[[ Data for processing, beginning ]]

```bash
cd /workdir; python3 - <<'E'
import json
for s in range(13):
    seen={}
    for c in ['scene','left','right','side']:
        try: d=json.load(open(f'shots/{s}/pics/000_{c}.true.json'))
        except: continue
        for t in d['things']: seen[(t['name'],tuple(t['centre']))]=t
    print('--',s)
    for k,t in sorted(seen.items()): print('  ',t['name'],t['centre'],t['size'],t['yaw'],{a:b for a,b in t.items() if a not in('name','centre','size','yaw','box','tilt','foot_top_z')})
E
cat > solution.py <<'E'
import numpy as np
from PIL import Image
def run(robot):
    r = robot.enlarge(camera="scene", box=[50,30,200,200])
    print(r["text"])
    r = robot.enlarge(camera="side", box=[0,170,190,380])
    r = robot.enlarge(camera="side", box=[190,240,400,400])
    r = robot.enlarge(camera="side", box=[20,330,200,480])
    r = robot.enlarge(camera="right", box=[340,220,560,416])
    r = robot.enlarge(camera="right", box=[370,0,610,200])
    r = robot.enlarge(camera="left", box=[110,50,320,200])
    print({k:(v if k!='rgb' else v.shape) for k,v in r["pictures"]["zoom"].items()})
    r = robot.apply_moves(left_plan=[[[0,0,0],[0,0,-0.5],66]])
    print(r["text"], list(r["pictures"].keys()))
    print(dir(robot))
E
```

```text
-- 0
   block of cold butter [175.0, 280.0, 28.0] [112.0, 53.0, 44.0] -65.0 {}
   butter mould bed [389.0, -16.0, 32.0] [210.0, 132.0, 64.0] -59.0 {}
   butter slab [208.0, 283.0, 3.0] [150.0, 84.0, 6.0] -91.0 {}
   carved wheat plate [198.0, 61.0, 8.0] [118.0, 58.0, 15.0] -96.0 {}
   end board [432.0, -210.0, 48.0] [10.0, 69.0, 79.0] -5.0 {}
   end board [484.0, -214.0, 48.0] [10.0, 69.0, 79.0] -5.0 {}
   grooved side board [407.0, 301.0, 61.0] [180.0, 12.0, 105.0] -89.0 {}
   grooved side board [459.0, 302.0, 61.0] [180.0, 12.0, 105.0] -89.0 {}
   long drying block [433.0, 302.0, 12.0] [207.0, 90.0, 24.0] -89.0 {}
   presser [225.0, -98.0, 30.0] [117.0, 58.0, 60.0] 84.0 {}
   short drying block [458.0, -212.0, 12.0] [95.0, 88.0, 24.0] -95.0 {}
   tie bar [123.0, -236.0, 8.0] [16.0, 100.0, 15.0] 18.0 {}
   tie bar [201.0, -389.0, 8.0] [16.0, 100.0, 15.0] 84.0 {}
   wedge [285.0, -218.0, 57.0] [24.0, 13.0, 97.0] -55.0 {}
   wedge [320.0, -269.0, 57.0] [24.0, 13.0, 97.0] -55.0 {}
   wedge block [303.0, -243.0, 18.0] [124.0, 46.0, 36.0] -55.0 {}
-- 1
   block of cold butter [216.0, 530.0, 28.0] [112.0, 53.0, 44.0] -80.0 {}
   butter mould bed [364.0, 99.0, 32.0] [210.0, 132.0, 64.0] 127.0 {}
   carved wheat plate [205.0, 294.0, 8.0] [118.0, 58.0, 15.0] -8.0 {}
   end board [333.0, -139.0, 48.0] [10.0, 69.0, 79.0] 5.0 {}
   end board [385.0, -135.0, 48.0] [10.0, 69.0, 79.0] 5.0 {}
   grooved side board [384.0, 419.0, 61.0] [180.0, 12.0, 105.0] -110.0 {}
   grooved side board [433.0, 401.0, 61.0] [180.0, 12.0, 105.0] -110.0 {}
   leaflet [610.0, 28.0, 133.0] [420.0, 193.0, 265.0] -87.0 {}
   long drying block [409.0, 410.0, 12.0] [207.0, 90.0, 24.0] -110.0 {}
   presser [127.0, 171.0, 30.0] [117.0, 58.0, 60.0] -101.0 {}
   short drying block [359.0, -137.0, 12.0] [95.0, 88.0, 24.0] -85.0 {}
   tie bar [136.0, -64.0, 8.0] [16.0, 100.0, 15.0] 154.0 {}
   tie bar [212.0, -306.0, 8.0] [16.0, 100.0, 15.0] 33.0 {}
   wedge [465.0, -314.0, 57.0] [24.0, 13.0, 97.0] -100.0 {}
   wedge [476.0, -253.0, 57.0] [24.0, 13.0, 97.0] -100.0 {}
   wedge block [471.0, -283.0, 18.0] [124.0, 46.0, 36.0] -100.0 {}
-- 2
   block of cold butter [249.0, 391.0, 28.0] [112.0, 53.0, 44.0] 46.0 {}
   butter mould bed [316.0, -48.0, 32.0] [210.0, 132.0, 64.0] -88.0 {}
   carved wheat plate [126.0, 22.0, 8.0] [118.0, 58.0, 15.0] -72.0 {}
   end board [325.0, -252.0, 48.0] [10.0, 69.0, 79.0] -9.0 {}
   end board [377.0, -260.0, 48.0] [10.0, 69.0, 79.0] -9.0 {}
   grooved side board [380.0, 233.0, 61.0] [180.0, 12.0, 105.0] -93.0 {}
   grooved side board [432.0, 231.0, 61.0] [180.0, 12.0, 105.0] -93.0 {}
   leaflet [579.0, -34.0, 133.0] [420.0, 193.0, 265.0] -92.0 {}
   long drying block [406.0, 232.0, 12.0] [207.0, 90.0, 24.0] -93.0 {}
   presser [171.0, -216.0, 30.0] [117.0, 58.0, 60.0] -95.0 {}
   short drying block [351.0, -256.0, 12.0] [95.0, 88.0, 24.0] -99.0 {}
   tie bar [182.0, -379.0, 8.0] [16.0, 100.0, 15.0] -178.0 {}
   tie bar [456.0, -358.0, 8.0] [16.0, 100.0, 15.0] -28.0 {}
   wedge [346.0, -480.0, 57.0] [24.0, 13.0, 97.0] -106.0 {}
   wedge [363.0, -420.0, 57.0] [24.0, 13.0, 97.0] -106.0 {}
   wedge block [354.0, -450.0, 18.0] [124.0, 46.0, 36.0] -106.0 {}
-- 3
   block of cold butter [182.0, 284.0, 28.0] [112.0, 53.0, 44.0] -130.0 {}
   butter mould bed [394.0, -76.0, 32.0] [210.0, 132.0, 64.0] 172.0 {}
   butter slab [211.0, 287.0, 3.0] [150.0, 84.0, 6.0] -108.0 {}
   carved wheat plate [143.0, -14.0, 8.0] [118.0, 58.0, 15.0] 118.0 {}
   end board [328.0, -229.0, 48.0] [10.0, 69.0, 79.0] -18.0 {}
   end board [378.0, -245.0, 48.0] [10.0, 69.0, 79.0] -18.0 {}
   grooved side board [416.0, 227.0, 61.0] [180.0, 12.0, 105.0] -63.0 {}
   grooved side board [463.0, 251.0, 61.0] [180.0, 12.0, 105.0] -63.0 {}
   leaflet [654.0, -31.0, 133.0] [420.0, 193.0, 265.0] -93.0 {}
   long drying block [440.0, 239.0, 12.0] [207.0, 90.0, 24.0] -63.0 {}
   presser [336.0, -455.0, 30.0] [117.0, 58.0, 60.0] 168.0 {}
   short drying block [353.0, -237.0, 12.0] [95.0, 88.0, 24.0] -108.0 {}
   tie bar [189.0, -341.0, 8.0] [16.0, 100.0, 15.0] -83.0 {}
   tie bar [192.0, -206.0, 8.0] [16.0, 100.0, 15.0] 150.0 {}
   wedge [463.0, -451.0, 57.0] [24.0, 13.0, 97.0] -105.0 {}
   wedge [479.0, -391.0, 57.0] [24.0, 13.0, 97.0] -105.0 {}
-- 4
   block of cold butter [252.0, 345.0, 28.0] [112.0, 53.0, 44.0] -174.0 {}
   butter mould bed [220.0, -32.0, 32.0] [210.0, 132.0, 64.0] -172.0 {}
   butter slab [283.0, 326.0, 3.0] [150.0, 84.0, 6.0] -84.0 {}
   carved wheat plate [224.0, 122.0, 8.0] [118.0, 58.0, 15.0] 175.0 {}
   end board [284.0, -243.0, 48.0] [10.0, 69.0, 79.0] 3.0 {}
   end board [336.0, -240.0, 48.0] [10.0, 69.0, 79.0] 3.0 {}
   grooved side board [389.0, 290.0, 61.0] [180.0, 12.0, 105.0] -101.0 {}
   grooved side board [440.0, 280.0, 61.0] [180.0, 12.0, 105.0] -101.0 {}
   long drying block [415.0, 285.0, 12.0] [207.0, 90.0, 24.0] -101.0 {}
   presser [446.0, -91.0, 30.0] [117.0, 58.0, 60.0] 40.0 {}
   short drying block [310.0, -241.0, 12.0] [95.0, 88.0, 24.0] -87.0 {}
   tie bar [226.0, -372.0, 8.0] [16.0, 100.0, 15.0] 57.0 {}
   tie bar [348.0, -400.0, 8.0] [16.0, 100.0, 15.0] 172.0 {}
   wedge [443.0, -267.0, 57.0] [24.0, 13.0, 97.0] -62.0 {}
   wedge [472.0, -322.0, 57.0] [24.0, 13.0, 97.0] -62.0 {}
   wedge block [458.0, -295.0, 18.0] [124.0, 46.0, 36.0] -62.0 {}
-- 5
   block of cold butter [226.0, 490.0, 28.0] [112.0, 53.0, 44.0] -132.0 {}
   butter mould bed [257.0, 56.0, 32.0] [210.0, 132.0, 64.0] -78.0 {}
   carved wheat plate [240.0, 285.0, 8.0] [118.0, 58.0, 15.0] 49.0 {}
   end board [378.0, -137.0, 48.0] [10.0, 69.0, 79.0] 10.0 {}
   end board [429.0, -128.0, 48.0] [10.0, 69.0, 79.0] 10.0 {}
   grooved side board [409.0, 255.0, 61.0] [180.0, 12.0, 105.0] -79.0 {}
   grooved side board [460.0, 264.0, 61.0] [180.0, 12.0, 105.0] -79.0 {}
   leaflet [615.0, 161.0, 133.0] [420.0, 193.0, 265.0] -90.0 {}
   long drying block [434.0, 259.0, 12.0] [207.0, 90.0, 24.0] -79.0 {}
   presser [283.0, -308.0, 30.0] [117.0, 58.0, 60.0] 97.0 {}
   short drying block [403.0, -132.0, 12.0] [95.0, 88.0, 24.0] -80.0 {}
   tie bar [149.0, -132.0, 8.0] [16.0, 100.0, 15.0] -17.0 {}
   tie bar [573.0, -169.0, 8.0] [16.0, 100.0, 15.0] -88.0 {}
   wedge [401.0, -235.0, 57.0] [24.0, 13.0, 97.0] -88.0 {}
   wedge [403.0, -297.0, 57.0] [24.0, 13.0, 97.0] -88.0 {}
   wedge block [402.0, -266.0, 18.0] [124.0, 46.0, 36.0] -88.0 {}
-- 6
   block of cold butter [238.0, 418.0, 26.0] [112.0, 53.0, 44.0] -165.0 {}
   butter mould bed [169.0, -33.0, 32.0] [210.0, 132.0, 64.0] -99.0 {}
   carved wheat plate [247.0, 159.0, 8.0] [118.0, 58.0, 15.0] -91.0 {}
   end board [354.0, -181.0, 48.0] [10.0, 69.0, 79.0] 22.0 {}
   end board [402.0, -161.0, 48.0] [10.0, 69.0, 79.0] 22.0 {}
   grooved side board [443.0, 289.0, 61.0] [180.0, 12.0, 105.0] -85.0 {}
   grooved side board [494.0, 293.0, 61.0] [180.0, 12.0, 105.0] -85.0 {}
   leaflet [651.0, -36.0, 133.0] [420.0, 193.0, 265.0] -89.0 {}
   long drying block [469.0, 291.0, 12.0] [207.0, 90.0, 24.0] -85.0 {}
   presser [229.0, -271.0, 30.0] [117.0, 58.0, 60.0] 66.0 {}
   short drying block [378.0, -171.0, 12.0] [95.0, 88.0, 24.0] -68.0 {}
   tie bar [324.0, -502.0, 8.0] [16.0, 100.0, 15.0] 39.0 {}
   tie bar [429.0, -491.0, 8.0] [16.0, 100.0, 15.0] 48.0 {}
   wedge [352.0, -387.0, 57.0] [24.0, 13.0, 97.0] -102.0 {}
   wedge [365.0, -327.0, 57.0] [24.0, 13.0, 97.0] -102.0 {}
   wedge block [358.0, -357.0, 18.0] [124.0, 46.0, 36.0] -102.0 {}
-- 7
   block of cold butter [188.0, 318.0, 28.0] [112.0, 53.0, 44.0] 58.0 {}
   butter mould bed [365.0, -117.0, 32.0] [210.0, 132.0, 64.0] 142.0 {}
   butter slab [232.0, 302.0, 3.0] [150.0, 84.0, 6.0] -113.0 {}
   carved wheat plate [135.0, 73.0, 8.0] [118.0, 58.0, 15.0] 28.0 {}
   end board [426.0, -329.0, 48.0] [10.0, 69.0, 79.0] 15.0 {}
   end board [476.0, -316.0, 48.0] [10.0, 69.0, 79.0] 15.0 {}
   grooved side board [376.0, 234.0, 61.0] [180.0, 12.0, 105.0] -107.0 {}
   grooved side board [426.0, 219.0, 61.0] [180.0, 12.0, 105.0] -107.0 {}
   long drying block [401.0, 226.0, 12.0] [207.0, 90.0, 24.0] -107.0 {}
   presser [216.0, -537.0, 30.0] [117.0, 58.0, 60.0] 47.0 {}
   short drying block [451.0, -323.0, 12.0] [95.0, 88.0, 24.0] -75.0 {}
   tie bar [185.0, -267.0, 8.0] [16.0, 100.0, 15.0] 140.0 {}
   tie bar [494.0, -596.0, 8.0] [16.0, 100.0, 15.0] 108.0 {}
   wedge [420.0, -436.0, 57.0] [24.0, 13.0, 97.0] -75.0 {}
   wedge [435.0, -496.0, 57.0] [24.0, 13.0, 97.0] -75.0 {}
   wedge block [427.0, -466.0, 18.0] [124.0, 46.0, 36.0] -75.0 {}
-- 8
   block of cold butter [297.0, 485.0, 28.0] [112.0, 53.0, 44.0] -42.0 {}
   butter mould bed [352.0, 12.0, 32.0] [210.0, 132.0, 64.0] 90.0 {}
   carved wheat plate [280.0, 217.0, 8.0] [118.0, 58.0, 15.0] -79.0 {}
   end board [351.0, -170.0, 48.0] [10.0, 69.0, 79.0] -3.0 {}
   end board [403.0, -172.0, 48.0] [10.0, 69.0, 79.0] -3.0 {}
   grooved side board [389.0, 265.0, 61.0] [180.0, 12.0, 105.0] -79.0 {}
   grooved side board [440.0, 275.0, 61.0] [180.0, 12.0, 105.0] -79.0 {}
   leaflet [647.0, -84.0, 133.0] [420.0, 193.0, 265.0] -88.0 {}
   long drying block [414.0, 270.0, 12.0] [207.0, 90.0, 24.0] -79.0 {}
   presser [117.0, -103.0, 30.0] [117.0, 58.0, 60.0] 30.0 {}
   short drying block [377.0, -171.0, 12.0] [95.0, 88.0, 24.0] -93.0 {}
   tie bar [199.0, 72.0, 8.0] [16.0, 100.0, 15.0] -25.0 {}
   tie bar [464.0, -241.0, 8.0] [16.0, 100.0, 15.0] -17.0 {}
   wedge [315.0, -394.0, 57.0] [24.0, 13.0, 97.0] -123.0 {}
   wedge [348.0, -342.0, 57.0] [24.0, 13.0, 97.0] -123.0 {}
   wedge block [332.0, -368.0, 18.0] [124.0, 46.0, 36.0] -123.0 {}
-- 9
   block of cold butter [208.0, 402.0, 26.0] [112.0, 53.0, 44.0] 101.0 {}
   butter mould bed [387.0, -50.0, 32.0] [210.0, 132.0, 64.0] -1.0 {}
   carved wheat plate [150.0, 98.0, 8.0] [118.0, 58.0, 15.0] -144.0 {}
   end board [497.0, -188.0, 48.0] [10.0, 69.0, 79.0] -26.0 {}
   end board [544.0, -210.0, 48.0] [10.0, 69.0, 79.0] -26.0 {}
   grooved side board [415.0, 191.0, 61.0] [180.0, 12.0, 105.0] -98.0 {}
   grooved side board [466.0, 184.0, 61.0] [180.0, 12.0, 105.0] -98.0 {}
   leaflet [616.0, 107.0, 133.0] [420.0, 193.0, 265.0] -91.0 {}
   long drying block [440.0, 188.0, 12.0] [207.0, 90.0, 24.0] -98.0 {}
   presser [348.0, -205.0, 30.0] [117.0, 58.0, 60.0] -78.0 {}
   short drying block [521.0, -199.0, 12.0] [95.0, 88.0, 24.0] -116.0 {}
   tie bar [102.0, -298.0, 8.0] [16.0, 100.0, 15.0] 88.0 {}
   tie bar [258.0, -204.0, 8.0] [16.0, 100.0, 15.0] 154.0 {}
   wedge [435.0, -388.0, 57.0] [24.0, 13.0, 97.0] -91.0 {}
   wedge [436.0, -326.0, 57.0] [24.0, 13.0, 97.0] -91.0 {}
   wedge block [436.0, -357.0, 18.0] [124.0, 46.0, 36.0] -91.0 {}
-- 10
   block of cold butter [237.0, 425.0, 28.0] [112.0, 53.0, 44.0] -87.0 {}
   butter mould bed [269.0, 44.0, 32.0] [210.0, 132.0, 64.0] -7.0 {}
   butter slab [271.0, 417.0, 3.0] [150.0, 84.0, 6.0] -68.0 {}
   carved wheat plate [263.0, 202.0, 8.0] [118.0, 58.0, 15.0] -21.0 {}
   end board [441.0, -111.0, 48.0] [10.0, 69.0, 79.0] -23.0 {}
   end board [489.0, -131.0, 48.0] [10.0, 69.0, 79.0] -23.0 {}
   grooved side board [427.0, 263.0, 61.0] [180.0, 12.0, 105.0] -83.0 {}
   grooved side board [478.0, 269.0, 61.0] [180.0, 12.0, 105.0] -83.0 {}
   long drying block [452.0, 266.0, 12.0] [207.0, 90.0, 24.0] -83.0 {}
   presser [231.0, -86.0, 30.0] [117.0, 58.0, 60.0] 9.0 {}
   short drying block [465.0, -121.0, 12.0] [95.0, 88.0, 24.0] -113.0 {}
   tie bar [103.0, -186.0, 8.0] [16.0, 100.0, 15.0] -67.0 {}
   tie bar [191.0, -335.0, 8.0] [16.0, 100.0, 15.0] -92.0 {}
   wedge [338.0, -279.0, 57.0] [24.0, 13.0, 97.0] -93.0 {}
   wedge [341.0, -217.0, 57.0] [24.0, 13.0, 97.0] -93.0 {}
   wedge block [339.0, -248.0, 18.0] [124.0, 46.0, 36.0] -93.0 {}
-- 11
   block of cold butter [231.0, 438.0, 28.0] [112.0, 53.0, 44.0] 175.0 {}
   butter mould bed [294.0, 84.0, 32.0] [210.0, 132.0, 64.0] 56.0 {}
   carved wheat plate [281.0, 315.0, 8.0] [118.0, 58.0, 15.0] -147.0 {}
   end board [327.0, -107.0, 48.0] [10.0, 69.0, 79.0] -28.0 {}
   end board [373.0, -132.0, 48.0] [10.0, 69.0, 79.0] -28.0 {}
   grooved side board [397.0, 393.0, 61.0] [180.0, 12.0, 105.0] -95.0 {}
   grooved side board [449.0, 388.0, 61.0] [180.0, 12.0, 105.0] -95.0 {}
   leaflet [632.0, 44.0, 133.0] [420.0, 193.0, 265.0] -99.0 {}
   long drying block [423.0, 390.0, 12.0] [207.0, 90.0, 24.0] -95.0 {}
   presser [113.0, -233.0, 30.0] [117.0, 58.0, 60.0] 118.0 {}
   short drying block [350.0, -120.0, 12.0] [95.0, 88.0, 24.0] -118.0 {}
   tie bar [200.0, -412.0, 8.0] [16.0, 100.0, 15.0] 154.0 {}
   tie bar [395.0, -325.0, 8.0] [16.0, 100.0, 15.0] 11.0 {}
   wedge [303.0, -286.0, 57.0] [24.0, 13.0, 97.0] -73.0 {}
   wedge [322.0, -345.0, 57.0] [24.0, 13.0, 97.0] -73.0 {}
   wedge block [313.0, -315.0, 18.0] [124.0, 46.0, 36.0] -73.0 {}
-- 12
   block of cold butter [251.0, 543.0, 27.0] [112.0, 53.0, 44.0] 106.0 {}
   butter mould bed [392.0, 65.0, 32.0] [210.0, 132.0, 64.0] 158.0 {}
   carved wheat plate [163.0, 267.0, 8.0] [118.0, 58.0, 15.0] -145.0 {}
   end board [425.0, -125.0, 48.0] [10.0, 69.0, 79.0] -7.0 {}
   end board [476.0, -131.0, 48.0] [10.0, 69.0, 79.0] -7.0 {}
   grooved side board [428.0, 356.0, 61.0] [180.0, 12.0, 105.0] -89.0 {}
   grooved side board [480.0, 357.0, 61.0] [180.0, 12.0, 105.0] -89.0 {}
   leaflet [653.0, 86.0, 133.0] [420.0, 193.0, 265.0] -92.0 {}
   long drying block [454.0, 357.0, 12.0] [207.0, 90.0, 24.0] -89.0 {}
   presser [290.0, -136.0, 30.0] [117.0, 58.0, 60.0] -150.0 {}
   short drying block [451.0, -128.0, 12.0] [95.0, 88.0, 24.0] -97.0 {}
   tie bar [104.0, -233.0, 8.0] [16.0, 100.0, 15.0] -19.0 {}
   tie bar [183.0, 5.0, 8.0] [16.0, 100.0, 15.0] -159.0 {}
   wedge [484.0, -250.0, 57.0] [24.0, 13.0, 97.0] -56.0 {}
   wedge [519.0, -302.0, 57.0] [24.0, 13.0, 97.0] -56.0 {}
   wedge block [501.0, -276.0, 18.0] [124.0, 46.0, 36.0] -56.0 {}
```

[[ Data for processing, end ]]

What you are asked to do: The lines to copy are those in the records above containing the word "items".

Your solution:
    for k,t in sorted(seen.items()): print('  ',t['name'],t['centre'],t['size'],t['yaw'],{a:b for a,b in t.items() if a not in('name','centre','size','yaw','box','tilt','foot_top_z')})
    print({k:(v if k!='rgb' else v.shape) for k,v in r["pictures"]["zoom"].items()})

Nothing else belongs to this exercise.